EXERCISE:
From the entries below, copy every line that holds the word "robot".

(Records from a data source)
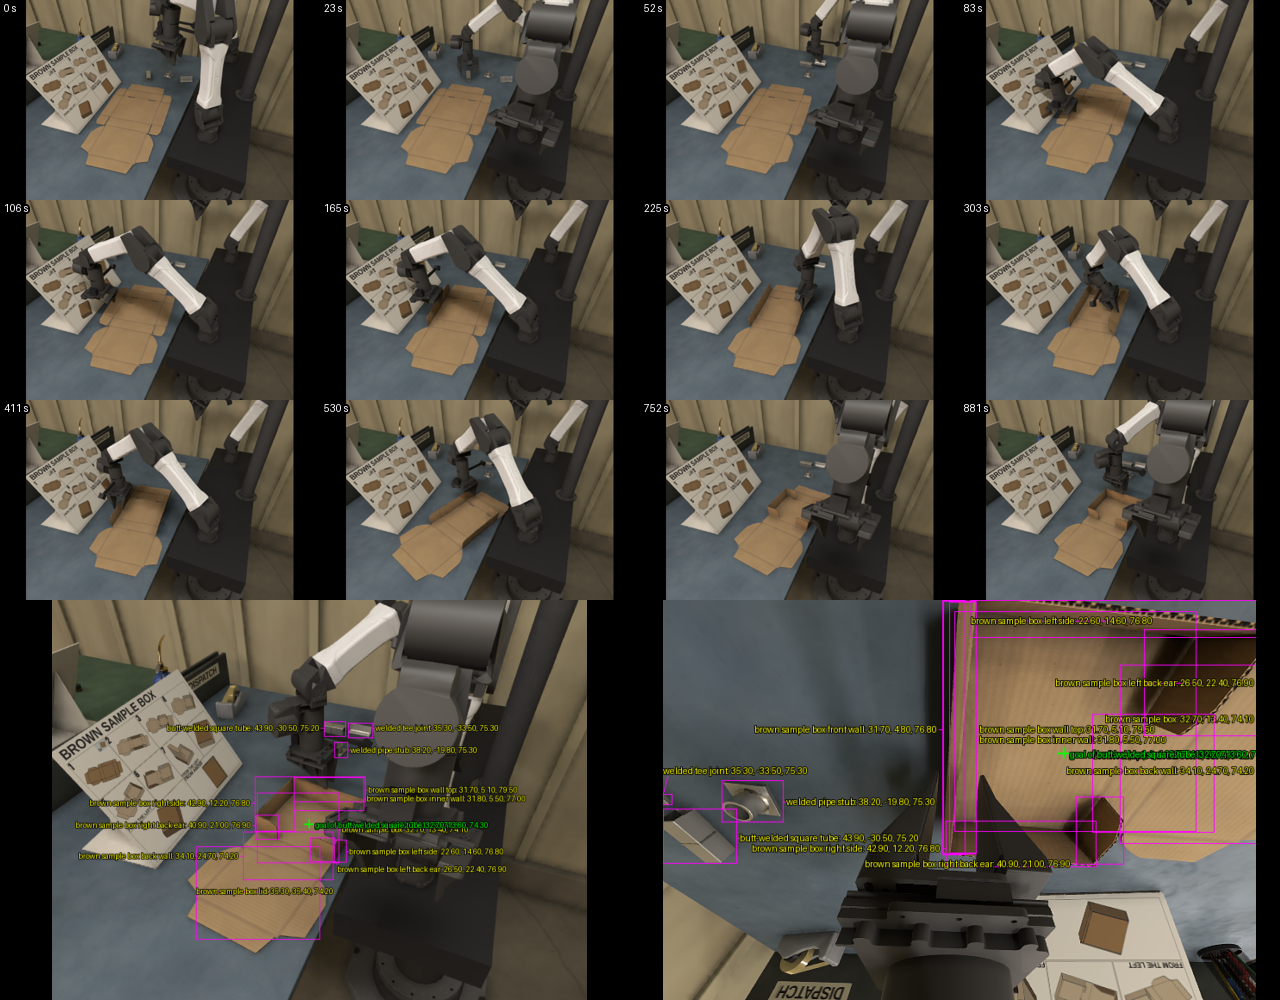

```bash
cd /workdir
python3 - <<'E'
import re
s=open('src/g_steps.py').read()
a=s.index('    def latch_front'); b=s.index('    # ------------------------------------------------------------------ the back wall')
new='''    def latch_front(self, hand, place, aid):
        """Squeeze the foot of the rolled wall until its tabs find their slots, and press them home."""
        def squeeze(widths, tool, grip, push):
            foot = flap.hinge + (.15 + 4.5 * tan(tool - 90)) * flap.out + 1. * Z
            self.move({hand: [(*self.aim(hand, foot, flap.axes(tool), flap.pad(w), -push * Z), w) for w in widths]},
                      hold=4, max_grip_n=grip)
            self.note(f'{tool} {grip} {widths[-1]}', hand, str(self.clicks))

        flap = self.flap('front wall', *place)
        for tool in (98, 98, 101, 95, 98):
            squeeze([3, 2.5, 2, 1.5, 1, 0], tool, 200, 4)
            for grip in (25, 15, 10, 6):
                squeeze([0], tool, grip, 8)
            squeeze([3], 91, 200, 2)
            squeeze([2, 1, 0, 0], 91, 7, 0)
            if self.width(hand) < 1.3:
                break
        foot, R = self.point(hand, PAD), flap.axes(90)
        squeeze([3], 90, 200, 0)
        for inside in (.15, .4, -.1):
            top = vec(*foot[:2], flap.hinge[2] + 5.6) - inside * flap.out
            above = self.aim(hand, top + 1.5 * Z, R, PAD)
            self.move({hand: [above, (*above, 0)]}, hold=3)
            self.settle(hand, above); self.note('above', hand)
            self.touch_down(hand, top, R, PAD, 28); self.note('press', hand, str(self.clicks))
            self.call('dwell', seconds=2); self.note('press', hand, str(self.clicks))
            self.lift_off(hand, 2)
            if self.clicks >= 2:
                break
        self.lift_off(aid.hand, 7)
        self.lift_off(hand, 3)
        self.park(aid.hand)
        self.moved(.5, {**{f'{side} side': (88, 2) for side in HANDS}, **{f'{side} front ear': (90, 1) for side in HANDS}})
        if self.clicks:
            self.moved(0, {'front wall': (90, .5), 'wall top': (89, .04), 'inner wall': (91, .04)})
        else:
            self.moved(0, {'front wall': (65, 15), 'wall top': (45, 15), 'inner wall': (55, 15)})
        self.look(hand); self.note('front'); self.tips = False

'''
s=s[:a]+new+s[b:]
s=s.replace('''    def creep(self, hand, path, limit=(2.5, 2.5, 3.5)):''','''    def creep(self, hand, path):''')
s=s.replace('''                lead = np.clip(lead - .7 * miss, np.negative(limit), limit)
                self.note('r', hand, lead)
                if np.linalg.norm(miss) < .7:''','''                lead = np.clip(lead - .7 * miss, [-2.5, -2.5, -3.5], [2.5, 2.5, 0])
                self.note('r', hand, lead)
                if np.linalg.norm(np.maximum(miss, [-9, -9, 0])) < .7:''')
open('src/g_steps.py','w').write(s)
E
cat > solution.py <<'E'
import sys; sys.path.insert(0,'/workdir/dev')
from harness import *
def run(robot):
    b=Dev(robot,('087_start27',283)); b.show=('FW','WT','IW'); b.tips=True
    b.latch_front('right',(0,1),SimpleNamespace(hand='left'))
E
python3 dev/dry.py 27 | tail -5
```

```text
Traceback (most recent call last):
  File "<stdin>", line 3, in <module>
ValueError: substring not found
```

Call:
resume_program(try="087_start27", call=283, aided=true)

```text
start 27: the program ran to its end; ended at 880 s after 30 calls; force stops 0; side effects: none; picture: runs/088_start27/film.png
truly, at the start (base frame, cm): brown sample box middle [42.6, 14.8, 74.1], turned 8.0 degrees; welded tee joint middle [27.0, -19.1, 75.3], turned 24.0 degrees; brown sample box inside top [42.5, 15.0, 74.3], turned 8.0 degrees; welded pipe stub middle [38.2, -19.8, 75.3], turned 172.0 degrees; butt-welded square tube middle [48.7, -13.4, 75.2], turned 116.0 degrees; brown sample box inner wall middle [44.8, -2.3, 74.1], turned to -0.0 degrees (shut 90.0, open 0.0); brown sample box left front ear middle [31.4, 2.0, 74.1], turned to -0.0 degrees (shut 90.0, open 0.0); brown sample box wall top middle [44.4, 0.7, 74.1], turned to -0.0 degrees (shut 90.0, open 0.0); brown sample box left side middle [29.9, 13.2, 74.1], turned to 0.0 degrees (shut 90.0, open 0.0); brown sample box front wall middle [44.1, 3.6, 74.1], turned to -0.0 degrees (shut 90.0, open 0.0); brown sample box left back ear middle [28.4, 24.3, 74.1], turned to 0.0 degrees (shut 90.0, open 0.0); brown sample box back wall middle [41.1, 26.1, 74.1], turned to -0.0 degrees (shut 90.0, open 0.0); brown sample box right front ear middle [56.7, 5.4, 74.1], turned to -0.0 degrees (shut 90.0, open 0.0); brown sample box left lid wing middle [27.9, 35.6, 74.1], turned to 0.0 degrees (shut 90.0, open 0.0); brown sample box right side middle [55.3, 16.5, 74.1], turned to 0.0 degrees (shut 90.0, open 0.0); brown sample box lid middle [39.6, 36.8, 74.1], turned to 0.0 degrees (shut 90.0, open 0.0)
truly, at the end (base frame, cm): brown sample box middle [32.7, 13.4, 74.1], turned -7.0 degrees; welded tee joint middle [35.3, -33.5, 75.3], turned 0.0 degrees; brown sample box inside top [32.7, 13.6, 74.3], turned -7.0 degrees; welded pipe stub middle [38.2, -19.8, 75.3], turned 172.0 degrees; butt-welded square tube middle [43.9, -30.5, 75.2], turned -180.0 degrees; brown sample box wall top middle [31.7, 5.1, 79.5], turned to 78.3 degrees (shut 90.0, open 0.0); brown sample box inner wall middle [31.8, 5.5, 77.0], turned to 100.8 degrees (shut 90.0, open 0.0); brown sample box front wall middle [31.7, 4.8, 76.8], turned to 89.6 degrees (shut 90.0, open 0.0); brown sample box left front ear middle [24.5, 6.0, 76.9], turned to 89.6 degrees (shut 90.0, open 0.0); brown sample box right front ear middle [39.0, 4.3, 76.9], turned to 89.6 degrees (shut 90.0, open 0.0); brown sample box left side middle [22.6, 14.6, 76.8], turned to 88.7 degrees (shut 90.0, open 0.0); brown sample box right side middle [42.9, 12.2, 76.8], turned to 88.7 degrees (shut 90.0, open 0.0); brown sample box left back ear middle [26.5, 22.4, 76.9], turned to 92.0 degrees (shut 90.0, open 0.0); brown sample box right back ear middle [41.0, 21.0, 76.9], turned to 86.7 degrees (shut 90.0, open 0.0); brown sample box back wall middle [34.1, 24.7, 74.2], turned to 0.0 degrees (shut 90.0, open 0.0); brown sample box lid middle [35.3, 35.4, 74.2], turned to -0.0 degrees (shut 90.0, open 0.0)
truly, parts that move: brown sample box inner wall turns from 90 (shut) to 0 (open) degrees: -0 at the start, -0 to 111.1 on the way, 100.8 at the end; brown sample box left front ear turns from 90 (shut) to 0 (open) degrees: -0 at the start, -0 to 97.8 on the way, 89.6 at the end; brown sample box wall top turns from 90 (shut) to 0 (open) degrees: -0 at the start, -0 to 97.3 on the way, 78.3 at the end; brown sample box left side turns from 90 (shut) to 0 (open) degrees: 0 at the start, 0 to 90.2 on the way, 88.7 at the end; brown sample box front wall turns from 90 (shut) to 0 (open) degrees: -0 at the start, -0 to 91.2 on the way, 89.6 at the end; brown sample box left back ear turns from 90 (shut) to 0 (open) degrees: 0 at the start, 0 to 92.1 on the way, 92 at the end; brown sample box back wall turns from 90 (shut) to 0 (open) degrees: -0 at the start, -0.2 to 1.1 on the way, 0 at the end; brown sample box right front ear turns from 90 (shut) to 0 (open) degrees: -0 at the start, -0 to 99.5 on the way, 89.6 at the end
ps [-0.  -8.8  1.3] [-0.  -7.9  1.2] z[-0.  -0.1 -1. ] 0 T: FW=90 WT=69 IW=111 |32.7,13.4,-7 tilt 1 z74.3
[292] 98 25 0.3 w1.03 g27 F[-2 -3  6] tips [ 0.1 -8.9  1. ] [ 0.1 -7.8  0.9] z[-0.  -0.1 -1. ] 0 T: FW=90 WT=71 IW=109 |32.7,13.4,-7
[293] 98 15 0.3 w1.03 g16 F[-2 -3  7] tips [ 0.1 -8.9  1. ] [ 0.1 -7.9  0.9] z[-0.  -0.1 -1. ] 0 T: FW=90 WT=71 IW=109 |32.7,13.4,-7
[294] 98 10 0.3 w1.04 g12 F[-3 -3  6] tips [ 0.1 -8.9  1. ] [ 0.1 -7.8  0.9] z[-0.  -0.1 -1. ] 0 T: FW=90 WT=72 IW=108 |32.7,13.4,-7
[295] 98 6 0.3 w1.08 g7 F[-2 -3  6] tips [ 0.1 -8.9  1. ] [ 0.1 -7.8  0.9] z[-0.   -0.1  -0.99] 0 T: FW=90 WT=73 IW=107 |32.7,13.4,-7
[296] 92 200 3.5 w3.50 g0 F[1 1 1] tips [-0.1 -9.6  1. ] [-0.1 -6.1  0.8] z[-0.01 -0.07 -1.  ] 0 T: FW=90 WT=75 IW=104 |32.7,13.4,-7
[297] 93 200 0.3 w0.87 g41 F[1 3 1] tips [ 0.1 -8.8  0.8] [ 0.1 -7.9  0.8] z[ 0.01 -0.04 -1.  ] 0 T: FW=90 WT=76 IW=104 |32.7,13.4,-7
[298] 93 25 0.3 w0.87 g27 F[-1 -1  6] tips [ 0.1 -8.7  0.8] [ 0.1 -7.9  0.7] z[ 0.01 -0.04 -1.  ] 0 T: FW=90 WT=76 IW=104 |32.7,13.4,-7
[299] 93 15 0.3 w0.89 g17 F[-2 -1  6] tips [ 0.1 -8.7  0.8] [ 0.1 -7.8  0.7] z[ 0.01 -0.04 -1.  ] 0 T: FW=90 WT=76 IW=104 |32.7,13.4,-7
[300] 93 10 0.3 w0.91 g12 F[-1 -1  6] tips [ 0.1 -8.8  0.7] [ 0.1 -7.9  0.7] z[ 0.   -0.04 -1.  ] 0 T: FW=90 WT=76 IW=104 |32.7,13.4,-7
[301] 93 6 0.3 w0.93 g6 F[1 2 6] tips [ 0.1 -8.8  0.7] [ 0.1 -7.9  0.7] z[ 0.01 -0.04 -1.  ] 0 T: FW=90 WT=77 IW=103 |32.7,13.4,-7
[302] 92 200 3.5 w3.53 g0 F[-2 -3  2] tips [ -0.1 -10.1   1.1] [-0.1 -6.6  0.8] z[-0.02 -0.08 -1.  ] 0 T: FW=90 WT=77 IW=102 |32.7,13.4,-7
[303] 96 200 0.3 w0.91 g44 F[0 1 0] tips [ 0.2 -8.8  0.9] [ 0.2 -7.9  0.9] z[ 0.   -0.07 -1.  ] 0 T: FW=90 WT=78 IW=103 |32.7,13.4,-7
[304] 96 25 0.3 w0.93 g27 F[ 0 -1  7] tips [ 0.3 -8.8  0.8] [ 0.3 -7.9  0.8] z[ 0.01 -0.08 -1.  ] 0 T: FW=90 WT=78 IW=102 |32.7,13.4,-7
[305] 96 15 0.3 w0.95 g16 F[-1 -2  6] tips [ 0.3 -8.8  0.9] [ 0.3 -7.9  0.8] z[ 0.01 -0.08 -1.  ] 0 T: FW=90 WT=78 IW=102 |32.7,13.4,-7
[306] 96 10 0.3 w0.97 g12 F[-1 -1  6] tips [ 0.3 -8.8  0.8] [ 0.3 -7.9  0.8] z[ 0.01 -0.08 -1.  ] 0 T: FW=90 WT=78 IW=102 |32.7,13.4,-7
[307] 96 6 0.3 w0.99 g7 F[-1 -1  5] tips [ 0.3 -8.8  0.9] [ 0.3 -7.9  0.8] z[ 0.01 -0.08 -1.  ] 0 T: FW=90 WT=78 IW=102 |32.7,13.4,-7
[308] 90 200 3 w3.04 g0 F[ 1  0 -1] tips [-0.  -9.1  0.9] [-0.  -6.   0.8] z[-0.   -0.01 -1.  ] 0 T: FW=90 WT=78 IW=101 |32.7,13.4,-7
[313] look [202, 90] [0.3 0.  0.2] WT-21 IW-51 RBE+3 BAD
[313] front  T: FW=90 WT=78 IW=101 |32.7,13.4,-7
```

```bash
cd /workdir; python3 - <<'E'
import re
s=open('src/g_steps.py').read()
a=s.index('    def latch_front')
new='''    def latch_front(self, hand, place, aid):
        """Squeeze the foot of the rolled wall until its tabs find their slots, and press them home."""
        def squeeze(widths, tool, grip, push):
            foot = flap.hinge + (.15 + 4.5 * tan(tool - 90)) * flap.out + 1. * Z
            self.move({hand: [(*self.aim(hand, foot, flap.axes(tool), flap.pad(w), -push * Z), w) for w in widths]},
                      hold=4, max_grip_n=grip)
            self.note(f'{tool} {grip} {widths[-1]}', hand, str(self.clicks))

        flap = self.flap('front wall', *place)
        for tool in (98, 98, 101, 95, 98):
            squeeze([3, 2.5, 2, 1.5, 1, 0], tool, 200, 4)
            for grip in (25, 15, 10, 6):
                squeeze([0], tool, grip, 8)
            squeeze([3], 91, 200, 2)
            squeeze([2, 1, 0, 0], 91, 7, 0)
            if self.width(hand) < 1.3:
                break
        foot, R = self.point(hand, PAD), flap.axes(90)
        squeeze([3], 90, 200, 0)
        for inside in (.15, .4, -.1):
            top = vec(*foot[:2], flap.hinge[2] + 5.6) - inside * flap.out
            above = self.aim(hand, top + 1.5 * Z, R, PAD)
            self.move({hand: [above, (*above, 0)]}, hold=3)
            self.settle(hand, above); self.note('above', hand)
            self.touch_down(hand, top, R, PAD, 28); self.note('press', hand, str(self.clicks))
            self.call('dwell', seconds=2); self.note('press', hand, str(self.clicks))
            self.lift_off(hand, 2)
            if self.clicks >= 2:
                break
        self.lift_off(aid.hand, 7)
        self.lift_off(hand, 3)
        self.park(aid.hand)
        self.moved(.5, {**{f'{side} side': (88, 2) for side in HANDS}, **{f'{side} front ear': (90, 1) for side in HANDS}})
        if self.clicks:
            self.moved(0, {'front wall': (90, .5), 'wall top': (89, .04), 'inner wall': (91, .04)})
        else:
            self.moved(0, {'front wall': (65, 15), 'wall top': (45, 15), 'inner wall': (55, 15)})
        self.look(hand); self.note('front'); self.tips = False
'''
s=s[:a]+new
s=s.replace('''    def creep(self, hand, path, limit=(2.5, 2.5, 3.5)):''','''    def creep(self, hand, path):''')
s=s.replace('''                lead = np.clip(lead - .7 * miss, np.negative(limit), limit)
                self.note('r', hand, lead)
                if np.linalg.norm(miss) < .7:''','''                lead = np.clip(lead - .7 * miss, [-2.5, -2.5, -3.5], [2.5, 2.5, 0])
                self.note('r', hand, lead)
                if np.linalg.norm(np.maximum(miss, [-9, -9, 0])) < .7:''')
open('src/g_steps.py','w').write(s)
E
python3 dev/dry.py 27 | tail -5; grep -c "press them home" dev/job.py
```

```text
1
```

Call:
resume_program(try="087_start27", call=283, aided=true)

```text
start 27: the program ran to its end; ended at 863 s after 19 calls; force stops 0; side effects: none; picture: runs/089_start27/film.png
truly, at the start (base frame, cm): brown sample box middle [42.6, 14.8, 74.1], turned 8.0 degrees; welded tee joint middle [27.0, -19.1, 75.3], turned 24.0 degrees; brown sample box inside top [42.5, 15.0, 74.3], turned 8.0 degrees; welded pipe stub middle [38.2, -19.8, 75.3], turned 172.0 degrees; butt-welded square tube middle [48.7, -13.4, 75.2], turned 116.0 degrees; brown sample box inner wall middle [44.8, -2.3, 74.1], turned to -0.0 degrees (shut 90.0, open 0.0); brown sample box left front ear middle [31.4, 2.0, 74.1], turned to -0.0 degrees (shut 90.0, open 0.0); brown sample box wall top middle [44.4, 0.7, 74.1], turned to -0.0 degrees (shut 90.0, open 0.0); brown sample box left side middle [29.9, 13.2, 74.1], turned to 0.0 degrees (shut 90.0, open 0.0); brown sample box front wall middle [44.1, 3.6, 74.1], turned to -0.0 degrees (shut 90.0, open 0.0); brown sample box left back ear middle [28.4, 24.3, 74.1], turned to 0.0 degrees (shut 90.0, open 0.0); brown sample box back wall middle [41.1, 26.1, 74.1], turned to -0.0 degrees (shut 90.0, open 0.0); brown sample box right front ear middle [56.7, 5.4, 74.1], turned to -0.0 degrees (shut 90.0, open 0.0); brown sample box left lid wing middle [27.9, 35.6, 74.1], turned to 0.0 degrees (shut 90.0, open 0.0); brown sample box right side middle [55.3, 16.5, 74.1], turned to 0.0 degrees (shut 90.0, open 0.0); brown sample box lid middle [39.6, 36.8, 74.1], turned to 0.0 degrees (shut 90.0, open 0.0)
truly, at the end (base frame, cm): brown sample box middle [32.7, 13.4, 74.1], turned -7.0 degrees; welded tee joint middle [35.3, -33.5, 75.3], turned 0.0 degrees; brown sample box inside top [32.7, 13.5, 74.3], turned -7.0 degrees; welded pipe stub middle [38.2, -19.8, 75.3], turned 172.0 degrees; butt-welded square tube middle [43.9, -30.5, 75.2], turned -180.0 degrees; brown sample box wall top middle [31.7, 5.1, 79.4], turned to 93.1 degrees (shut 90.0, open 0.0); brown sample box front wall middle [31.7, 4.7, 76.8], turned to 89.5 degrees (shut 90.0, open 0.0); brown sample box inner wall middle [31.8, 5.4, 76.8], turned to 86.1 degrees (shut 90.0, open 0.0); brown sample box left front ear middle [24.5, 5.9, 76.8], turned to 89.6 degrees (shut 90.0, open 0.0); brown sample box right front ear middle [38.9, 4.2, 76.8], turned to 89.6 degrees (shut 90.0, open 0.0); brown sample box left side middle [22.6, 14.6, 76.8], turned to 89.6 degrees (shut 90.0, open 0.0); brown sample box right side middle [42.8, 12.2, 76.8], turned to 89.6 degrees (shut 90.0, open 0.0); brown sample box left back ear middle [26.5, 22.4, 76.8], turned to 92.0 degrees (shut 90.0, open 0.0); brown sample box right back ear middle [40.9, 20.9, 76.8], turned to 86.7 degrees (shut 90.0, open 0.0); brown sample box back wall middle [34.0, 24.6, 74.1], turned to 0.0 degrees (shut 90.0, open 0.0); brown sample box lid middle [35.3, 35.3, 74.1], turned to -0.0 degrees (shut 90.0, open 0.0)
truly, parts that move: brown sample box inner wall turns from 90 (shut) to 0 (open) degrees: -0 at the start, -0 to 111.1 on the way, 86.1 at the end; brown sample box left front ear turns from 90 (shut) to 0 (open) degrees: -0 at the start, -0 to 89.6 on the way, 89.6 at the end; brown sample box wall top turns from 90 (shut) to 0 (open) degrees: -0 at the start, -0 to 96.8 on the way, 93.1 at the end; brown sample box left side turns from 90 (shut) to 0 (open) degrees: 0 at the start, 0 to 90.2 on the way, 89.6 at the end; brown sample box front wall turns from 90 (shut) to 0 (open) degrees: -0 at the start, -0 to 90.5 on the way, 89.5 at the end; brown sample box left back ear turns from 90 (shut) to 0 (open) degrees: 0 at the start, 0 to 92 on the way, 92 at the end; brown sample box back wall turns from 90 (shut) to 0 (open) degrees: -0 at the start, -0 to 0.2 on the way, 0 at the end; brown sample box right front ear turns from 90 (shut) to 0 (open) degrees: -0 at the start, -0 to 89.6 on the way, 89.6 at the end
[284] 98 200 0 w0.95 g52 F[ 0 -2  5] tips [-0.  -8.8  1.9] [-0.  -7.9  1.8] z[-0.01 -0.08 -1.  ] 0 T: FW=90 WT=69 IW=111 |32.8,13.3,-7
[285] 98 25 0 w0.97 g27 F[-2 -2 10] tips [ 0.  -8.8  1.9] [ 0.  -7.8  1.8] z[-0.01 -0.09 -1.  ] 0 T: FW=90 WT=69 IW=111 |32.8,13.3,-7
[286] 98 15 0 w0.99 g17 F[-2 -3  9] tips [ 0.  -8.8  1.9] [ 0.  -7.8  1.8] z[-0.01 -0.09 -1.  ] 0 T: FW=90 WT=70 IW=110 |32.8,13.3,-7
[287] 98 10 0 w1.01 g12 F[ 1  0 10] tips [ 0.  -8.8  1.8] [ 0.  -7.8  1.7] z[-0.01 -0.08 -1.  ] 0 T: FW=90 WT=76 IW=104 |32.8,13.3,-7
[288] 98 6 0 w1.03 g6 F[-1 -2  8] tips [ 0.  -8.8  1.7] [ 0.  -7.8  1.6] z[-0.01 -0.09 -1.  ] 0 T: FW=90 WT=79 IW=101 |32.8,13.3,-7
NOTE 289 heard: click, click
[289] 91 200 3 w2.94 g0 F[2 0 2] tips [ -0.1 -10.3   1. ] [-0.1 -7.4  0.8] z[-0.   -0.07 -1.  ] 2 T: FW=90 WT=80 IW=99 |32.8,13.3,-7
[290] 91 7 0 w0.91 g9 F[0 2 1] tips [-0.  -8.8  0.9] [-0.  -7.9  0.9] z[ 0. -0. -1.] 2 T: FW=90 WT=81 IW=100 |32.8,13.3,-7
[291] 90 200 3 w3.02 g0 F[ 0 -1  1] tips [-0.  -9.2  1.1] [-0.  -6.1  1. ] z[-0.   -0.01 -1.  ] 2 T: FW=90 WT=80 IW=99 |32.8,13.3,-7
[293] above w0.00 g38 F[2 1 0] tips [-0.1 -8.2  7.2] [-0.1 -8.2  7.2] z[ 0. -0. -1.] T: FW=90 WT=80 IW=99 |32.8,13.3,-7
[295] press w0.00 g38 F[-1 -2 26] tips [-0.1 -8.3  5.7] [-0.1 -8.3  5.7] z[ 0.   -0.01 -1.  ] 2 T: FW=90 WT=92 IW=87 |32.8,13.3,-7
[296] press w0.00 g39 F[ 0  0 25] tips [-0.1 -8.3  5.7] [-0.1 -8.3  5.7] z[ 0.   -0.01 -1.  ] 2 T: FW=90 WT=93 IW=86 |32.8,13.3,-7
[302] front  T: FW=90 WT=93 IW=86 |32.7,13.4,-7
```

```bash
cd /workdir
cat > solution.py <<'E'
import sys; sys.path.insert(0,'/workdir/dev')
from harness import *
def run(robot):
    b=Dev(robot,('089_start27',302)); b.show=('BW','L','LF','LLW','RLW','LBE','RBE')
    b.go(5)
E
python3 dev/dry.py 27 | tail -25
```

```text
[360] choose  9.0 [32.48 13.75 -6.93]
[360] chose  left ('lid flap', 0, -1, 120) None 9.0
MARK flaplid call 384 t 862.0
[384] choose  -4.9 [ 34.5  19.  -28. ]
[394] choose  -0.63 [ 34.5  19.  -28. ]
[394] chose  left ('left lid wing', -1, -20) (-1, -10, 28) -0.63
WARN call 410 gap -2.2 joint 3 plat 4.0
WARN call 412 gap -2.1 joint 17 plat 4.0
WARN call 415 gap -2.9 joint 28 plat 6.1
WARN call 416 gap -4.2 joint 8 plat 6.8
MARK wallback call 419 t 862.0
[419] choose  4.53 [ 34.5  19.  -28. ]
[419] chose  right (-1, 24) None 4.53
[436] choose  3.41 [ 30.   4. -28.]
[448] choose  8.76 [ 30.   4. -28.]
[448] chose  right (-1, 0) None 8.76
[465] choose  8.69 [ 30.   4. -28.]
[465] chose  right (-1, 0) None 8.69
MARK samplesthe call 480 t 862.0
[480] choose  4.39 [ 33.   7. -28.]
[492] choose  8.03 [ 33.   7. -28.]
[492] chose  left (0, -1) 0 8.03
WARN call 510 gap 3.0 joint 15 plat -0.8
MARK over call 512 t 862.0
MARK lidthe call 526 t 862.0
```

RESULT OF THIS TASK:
def run(robot):
    b=Dev(robot,('087_start27',283)); b.show=('FW','WT','IW'); b.tips=True
def run(robot):
    b=Dev(robot,('089_start27',302)); b.show=('BW','L','LF','LLW','RLW','LBE','RBE')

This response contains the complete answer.